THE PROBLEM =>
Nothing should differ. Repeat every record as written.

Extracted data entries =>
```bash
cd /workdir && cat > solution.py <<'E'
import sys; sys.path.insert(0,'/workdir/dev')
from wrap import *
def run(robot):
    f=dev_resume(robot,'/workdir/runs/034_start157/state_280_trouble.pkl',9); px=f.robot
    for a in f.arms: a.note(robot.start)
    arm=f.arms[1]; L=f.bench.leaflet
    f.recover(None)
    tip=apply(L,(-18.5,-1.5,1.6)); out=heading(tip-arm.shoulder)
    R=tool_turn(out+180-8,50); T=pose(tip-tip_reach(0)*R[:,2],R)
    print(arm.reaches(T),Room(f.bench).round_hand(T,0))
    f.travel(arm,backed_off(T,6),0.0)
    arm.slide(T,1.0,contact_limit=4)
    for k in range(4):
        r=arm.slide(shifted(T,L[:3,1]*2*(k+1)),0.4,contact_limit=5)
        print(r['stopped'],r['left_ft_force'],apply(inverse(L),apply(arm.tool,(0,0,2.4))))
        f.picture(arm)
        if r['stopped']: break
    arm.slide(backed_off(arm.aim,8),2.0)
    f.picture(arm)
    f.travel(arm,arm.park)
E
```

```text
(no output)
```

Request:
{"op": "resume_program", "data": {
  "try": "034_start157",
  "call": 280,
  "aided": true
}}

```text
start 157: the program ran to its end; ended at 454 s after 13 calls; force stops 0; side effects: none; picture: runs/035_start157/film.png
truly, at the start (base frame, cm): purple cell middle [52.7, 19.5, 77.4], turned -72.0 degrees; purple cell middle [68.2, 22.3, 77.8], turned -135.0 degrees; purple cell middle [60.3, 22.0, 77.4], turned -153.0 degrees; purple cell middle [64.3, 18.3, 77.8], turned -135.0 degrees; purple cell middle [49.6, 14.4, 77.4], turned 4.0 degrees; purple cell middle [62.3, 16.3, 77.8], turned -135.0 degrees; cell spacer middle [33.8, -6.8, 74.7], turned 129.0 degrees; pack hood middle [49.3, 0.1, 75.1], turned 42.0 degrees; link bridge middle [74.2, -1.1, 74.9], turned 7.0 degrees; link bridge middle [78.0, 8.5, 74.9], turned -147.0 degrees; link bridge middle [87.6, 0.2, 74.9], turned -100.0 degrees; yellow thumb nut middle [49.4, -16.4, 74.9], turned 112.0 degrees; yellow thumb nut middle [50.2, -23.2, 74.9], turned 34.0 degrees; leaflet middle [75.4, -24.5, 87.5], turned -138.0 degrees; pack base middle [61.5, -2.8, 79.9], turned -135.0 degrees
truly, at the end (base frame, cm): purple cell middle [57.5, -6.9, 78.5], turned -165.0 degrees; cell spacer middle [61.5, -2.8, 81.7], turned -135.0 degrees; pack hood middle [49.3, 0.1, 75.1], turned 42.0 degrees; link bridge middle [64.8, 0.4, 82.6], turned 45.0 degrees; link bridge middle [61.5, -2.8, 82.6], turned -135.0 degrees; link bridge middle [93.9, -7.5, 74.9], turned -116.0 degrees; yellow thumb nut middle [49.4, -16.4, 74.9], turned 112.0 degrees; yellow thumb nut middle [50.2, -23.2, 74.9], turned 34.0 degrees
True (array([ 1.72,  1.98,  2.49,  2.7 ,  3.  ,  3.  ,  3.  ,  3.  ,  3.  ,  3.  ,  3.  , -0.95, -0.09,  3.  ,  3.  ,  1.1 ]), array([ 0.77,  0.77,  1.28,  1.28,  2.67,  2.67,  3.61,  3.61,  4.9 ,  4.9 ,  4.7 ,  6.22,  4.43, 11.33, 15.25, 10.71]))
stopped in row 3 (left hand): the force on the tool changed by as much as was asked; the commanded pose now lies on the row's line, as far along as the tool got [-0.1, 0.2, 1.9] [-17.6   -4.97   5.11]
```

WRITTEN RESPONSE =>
```bash
cd /workdir && cat > solution.py <<'E'
import sys; sys.path.insert(0,'/workdir/dev')
from wrap import *
def run(robot):
    f=dev_resume(robot,'/workdir/runs/034_start157/state_280_trouble.pkl',9); px=f.robot
    for a in f.arms: a.note(robot.start)
    arm=f.arms[1]; L=f.bench.leaflet
    f.recover(None)
    tip=apply(L,(-18.5,-1.5,1.6)); out=heading(tip-arm.shoulder)
    R=tool_turn(out+180-8,50); T=pose(tip-tip_reach(0)*R[:,2],R)
    print(arm.reaches(T),Room(f.bench).round_hand(T,0))
    f.travel(arm,backed_off(T,6),0.0)
    arm.slide(T,1.0,contact_limit=4)
    for k in range(4):
        r=arm.slide(shifted(T,L[:3,1]*2*(k+1)),0.4,contact_limit=5)
        print(r['stopped'],r['left_ft_force'],apply(inverse(L),apply(arm.tool,(0,0,2.4))))
        f.picture(arm)
        if r['stopped']: break
    arm.slide(backed_off(arm.aim,8),2.0)
    f.picture(arm)
    f.travel(arm,arm.park)
E
```

```text
(no output)
```

Request:
{"op": "resume_program", "data": {
  "try": "034_start157",
  "call": 280,
  "aided": true
}}

```text
start 157: the program ran to its end; ended at 454 s after 13 calls; force stops 0; side effects: none; picture: runs/035_start157/film.png
truly, at the start (base frame, cm): purple cell middle [52.7, 19.5, 77.4], turned -72.0 degrees; purple cell middle [68.2, 22.3, 77.8], turned -135.0 degrees; purple cell middle [60.3, 22.0, 77.4], turned -153.0 degrees; purple cell middle [64.3, 18.3, 77.8], turned -135.0 degrees; purple cell middle [49.6, 14.4, 77.4], turned 4.0 degrees; purple cell middle [62.3, 16.3, 77.8], turned -135.0 degrees; cell spacer middle [33.8, -6.8, 74.7], turned 129.0 degrees; pack hood middle [49.3, 0.1, 75.1], turned 42.0 degrees; link bridge middle [74.2, -1.1, 74.9], turned 7.0 degrees; link bridge middle [78.0, 8.5, 74.9], turned -147.0 degrees; link bridge middle [87.6, 0.2, 74.9], turned -100.0 degrees; yellow thumb nut middle [49.4, -16.4, 74.9], turned 112.0 degrees; yellow thumb nut middle [50.2, -23.2, 74.9], turned 34.0 degrees; leaflet middle [75.4, -24.5, 87.5], turned -138.0 degrees; pack base middle [61.5, -2.8, 79.9], turned -135.0 degrees
truly, at the end (base frame, cm): purple cell middle [57.5, -6.9, 78.5], turned -165.0 degrees; cell spacer middle [61.5, -2.8, 81.7], turned -135.0 degrees; pack hood middle [49.3, 0.1, 75.1], turned 42.0 degrees; link bridge middle [64.8, 0.4, 82.6], turned 45.0 degrees; link bridge middle [61.5, -2.8, 82.6], turned -135.0 degrees; link bridge middle [93.9, -7.5, 74.9], turned -116.0 degrees; yellow thumb nut middle [49.4, -16.4, 74.9], turned 112.0 degrees; yellow thumb nut middle [50.2, -23.2, 74.9], turned 34.0 degrees
True (array([ 1.72,  1.98,  2.49,  2.7 ,  3.  ,  3.  ,  3.  ,  3.  ,  3.  ,  3.  ,  3.  , -0.95, -0.09,  3.  ,  3.  ,  1.1 ]), array([ 0.77,  0.77,  1.28,  1.28,  2.67,  2.67,  3.61,  3.61,  4.9 ,  4.9 ,  4.7 ,  6.22,  4.43, 11.33, 15.25, 10.71]))
stopped in row 3 (left hand): the force on the tool changed by as much as was asked; the commanded pose now lies on the row's line, as far along as the tool got [-0.1, 0.2, 1.9] [-17.6   -4.97   5.11]
```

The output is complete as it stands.